By Pam Farley
Pamela Farley is an Australian author of dark fiction. She is a member of the Australian Horror Writer’s Association and has had more than a dozen of her short stories published in magazines in Australia and the UK. Pam lives in rural South Australia with family and assorted animals. She works in a country veterinary practice.
http://www.lulu.com/spotlight/PamelaFarley
Today’s weird tale takes us to a remote farmhouse… at night. The power goes out… Where are the matches? Where’s the cat? What’s that glow through the trees?
Adult Themes
Reaping
Samantha had been away for the weekend with her girlfriends. The break had been fun and all the girls were still laughing raucously when they dropped her at the gate. Her small farm house was ten kilometers from town, and in the still rural-twilight the din the girls made seemed to linger in the air.

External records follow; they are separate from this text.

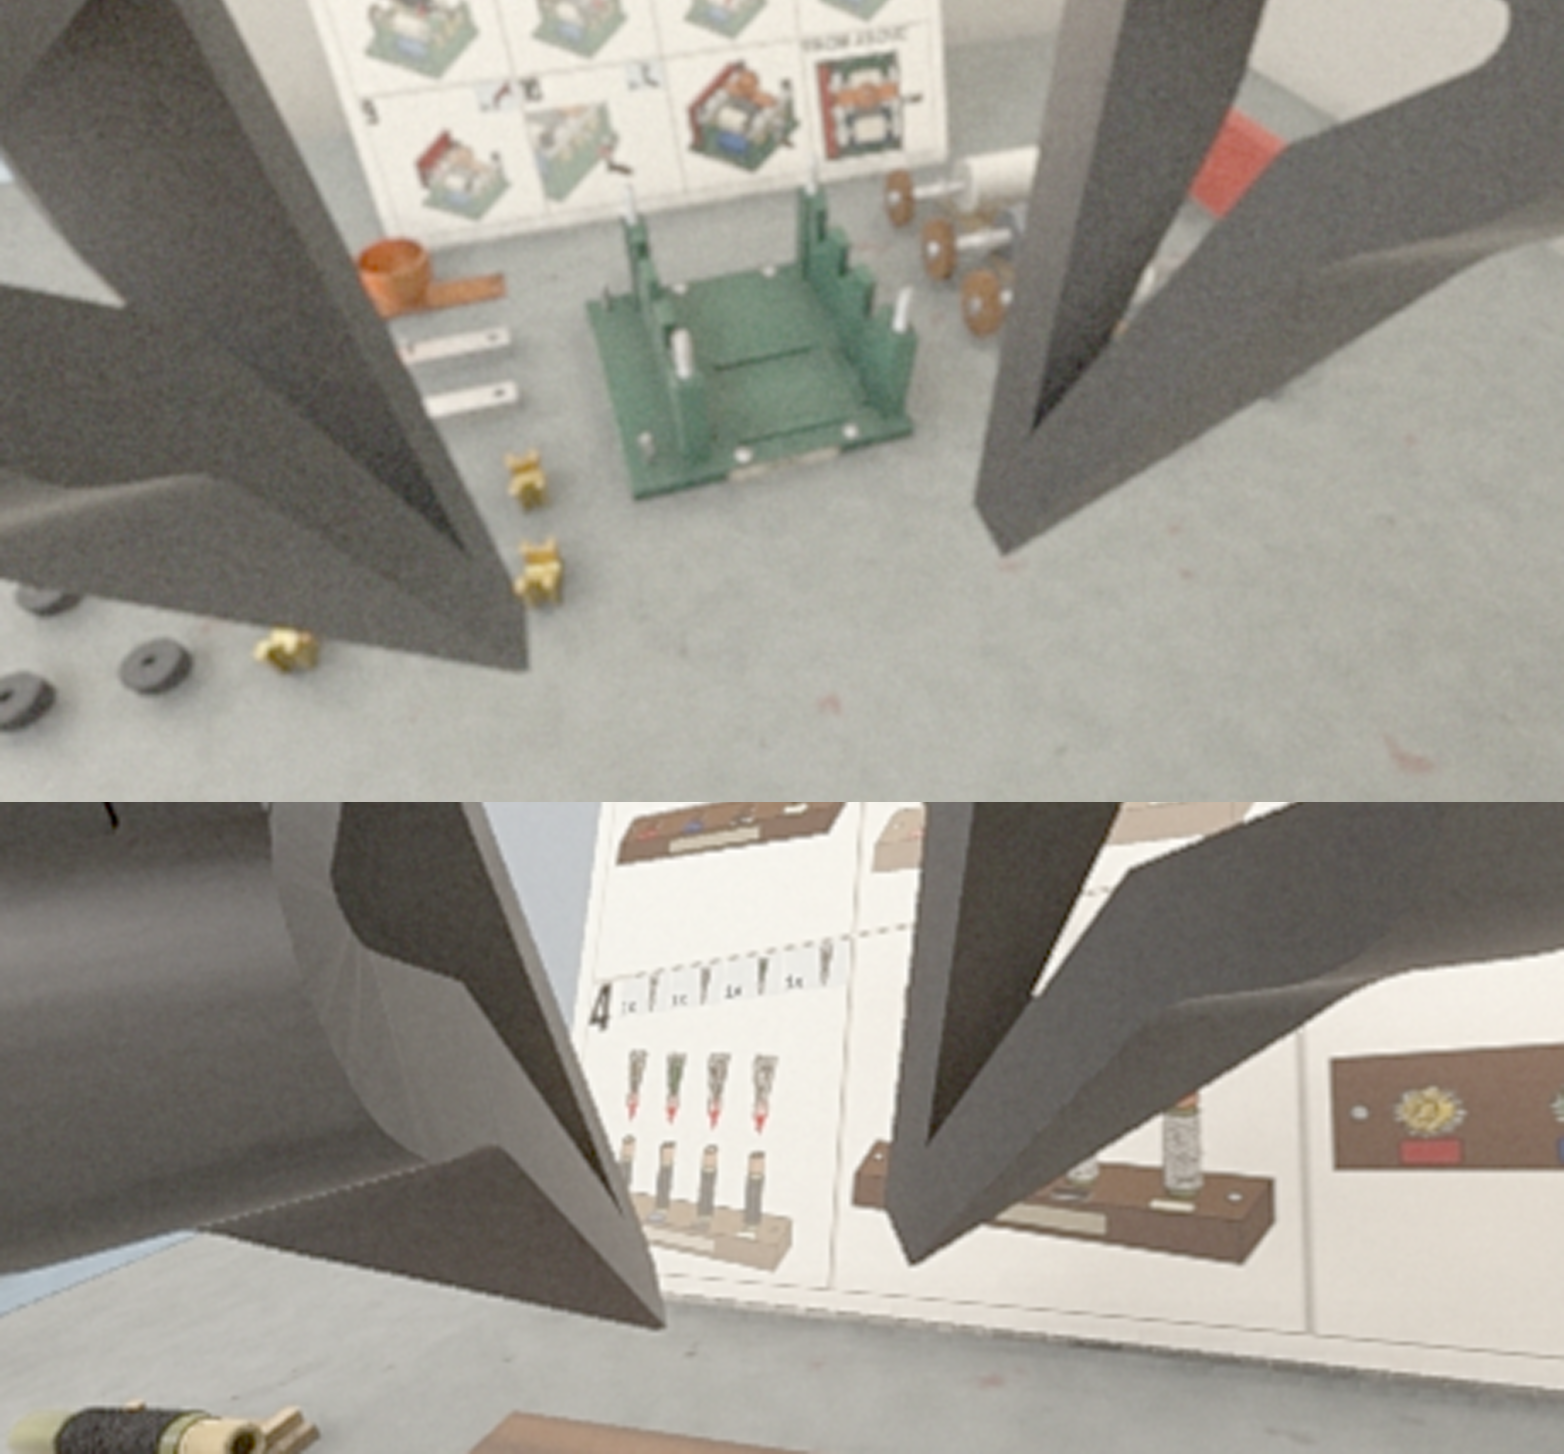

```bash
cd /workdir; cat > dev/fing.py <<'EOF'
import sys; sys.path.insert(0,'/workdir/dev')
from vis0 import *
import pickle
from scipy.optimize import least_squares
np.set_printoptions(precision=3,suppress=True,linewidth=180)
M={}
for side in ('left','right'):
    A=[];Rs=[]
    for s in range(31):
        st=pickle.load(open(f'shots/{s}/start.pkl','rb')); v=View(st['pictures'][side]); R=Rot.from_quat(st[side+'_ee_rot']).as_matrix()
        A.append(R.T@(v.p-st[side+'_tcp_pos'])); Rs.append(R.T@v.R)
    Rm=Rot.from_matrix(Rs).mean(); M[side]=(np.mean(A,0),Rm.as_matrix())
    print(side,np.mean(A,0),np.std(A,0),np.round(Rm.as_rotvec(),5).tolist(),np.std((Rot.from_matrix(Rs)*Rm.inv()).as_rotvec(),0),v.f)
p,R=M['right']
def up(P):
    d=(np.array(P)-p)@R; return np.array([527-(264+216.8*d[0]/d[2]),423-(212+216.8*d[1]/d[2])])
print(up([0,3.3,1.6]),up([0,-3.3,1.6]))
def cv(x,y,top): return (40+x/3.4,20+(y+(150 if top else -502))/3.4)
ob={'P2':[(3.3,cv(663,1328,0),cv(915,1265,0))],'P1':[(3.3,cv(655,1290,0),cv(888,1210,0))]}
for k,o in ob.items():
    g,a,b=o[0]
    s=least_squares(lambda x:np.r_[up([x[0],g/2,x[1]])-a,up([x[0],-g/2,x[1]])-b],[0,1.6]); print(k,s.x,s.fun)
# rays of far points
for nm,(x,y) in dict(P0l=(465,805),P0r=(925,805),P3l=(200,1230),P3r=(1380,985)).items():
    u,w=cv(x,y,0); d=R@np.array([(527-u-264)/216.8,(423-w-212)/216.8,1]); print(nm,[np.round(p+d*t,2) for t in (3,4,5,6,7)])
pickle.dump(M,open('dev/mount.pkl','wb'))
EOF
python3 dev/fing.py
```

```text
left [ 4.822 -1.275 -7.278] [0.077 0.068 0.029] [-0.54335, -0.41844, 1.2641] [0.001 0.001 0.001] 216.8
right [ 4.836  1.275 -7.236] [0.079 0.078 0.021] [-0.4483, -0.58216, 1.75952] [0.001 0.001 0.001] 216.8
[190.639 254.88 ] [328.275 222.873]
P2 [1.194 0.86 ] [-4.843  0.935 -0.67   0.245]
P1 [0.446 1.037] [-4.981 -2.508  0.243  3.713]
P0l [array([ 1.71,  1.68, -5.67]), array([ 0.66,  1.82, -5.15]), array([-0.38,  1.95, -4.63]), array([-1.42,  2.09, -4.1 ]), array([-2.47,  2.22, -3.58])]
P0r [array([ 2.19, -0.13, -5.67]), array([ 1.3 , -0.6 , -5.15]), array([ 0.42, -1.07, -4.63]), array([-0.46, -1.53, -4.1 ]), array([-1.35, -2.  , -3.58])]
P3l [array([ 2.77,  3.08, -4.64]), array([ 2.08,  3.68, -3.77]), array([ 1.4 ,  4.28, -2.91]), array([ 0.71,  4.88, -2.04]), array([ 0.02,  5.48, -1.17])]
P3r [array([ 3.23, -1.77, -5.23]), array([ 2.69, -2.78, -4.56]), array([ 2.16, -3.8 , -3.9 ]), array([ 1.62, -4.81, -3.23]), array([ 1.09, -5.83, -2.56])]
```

As she got out of the car Samantha could hear the telltale clinking of empty Cruiser bottles rolling around on the car’s floor. The girls were singing, loud and off key while she got her bag from the boot. When the tooting vehicle departed there were limbs flailing from all four windows. The car turned at the end of the road and disappeared. Darkness came on suddenly, accompanied by a cool wind. Samantha swayed and clutched the gate post. The three drinks she had gulped down in the last hour had gone to her head. She gave a giggle.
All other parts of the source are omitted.